A saga da revista Ragu

A história oral da publicação pernambucana que fez história ao trazer uma sofisticação e experimentação estética até então inédita no mercado de quadrinhos

Aviso importante: A revista retorna ao mercado de quadrinhos neste mês de julho, em uma nova edição com mais de 40 artistas e com edição minha, de Paulo Floro e dos fundadores da Ragu, Lin e Mascaro. Esta reportagem saiu originalmente na primeira edição da Plaf e, além do registro histórico de uma das mais importantes publicações de quadrinhos do Brasil, era também uma homenagem nossa a esses conterrâneos pioneiros.


Numa sexta-feira pela manhã, sol a pino como de costume, íamos Paulo Floro (também editor da Plaf) ao volante, eu no banco do carona, e Christiano Mascaro, no banco de trás, para o ateliê de João Lin, em Ouro Preto, Olinda. Matamos os pouco mais de vinte minutos do Bairro do Recife Antigo tentando conciliar as indicações de caminho dadas por Lin com aquelas que o Waze nos informava. E aí então – ôpa, volta, a entrada era aquela – e chegamos.

Queríamos conversar com os dois designers, ilustradores, artistas plásticos e quadrinistas para que eles pudessem nos contar como vieram a criar aquela que continua sendo a publicação mais importante das histórias em quadrinhos pernambucanas – e uma das mais relevantes do Brasil: a Ragu.

Lin mora em enorme terreno, uma chácara na zona rural de Olinda, sem áreas asfaltadas e que aparenta ter sofrido o mínimo possível de intervenções na abundante vegetação nativa; estradinhas de terra cortando a grama sob enormes e frondosas árvores. A área é compartilhada por várias casas – “aquela ali é de um dinamarquês, vem pra cá só no verão”, aponta Lin em certo momento. Já a dele fica em um dos pontos mais altos do terreno, um sobrado de dois andares que abriga o estúdio/ateliê no pavimento mais alto. Enquanto subíamos as escadas e Lin nos mostrava a casa, percebia que os dois, num daqueles clichês da vida, eram completamente diferentes – e que talvez por isso tenha funcionado tão bem como a dupla que criou a Ragu: Mascaro, mais alto, é mais falante, gesticula mais, emenda ideias; Lin, mais baixo, de gestos mais suaves quando verbaliza baixinho aquilo que parece ter pensando por um bom tempo.
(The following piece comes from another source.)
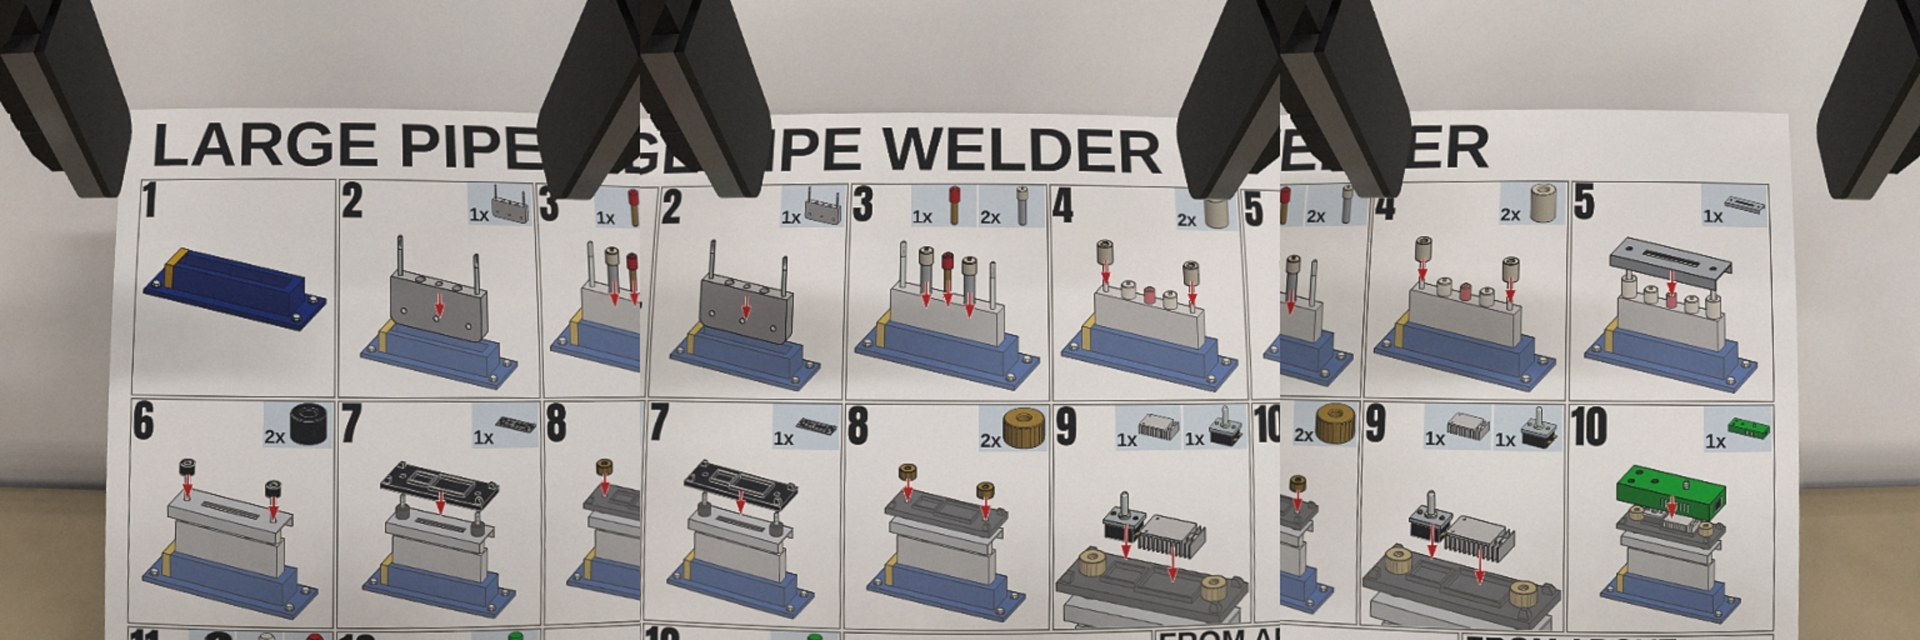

As diferenças e complementaridades entre os dois ficam evidentes até mesmo em suas respectivas trajetórias. Caminhos diferentes que, numa encruzilhada fortuita, criaram algo único.

Mascaro é formado em Jornalismo e também estudou pintura na Universidade de Montreal. Foi editor de arte do jornal Diario de Pernambuco durante 17 anos, onde também publicou suas tiras. Participou da coletânea espanhola ConSecuencias e assinou uma das histórias do livro MSP 50, primeiro de uma série em que quadrinistas reinterpretavam personagens da Turma da Mônica. Suas ilustrações estamparam as páginas de revistas como Playboy, Exame e Superinteressante e Caros Amigos. Além disso, tem um trabalho de pintura, em suas palavras, “quase autista”.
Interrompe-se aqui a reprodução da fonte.